たとえば,視線上のサブピクセルを輝度「0.4」で光らせたいとき,前側液晶パネルを輝度「1.0」で,奥側のピクセルを輝度「0.4」で光らせればいい(1.0
こうしてLFS-HMDでは,輝度の組み合わせを工夫することによって,遮蔽による色の誤差を低減させているというわけだ。
LFS-HMDを体験
遠近感の表現は謳い文句どおりの素晴らしさ
実際に,筆者もLFS-HMDを体験してみたのだが,数体のCGキャラクターが静止状態で表示されるだけのシンプルなデモであるにも関わらず,フレームレートは15〜20fps程度しかなかった。デモ用PCは,GPUに「GeForce GTX 970」を使用していたということなので,描画負荷はかなり高いといえよう。
見た目の解像度は,理論値の256×320ドットか,それよりもやや高いくらいに見えた。視野角はOculus VRのRiftと同じくらいに感じたので,水平方向で100度くらいはありそうだ。ちなみに,2013年に体験したNE-LFDは,解像度が146×78ドット,視野角は水平30度くらいだったから,それと比べればかなりの向上とはいえる。
担当者によれば,接眼レンズによって焦点距離も拡大されるため,表現可能な設計上の遠近は,近接側で眼前から25cm,最大遠方側で眼前から150cm程度の範囲になるという。
最大の魅力である遠近感の表現は,まさにデモ映像のとおり。近景に焦点を合わせると遠景がぼけ,遠景に合わせれば近景がぼける。手前に何かが飛び出しているような表現は,視差だけによる飛び出し感よりも大幅に迫力があって楽しめた。視差による立体感だけでなく,焦点距離の変化でも立体感を感じられるのは,ちょっと感動的なほどだ。

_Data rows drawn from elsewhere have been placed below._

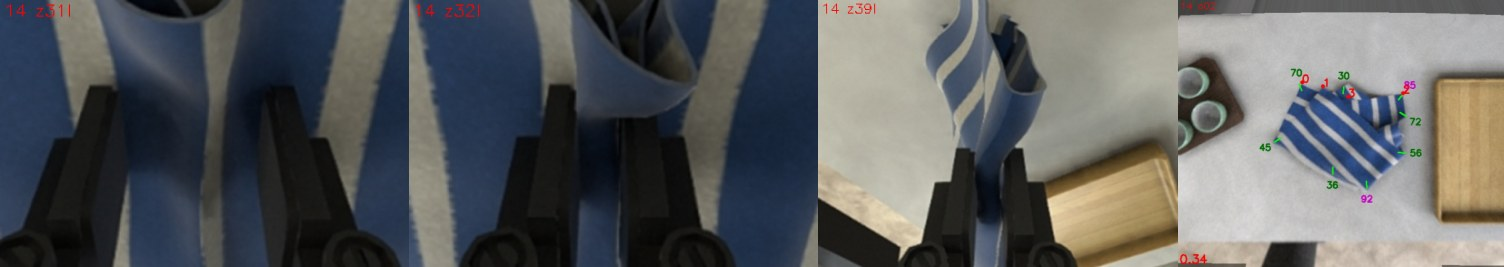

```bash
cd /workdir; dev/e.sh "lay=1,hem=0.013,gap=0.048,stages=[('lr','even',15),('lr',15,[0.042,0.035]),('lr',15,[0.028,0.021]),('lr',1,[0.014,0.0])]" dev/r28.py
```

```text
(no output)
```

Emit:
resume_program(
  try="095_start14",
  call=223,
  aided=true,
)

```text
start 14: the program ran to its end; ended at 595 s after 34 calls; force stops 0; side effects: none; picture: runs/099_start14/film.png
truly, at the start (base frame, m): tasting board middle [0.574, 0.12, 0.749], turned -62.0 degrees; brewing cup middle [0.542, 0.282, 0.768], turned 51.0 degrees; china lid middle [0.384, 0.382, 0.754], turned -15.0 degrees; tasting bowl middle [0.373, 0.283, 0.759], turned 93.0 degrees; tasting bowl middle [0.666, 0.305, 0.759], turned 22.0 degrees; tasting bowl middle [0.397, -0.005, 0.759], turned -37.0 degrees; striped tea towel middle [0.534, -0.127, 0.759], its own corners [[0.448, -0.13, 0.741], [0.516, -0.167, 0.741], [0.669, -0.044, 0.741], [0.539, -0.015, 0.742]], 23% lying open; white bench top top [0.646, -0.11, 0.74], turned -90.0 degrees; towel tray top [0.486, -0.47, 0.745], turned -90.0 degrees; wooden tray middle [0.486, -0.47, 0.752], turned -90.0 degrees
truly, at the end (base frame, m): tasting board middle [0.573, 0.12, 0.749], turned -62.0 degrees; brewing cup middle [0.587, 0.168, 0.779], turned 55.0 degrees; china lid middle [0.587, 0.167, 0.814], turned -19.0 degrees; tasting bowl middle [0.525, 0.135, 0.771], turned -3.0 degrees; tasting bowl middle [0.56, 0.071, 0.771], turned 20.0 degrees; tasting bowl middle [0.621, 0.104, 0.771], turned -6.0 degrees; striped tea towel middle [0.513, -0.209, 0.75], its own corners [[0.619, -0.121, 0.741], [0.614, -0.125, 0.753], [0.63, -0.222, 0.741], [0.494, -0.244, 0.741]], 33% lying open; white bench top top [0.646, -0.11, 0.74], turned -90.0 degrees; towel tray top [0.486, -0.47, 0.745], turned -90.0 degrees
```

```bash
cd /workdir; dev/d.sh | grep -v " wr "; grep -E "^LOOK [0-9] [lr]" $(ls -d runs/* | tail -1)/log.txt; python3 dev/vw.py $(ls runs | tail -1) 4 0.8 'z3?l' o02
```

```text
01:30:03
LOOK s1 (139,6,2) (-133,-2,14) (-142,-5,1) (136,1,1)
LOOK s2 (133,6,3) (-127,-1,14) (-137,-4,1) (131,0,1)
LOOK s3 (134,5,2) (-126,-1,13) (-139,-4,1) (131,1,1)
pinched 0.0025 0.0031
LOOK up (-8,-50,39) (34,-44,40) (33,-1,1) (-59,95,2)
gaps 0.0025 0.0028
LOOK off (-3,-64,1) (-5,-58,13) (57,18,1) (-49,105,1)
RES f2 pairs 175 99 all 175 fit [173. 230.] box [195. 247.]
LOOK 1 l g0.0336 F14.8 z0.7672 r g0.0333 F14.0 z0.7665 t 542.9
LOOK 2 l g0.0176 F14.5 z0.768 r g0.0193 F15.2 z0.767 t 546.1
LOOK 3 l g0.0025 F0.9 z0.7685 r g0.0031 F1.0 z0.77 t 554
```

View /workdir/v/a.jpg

ライトフィールドが25段階と聞いていたので,遠近が段階的に切り替わってスムーズさに欠ける表現になっていないかどうかには注目していたのだが,まったく気にならず,現実の視野と同じように,滑らかに遠近が変化するように感じられた。焦点距離的には25段階の離散表現であっても,視差の変化は連続的な表現になっているため,これがスムーズな立体感や飛び出し感を実現するのに一役買っていたのかもしれない。
さて,このLFS-HMDは,今後どのように発展していくのだろうか。ブースの担当者に聞いてみたところ,次なるステップは「Lytroのようなライトフィールドカメラで撮影した,ライトフィールド写真や動画のHMD表示だ」と力強く語っていた。これが実現されると,撮影から表示まで一貫したライトフィールド映像が実現できるわけで,今まで見たことがない面白そうなコンテンツが実現できるだろう。
LFS-HMD自体の進化,とくに解像度の向上などが気になるところだが,高解像度の液晶パネルを使ったり,液晶パネルの枚数を増やしたりすればいいというような,単純なものではないそうだ。
まず,単純に解像度を上げると,画素開口率が下がることになる。開口率が下がると,光が液晶画素の隙間を通るときの回折量が強くなるので,理想的な光路や光量で光が進まなくなるのだという。液晶パネルの枚数を増やすのも同様で,ボケ味が増してしまうそうだ。
また,レイトレーシングによるレンダリングは,現状のハイエンドGPUでも負荷が高いという問題がある。たとえば,Rift用のVRゲームをライトフィールド対応として楽しめるかというと,現状ではかなり難しいと言わざるを得ない。
とはいえ,SIGGRAPHで毎年見続けてきた筆者からすると,NVIDIAが開発する新しい発想のHMDは年を追うごとに,その品質を高めているなと感じている。製品化も現実的になり始めているようなので,今後の進化にも期待してしまう。2016年あたりで,これらを使ったVRゲームを実際にプレイできるようになればと,願ってやまない。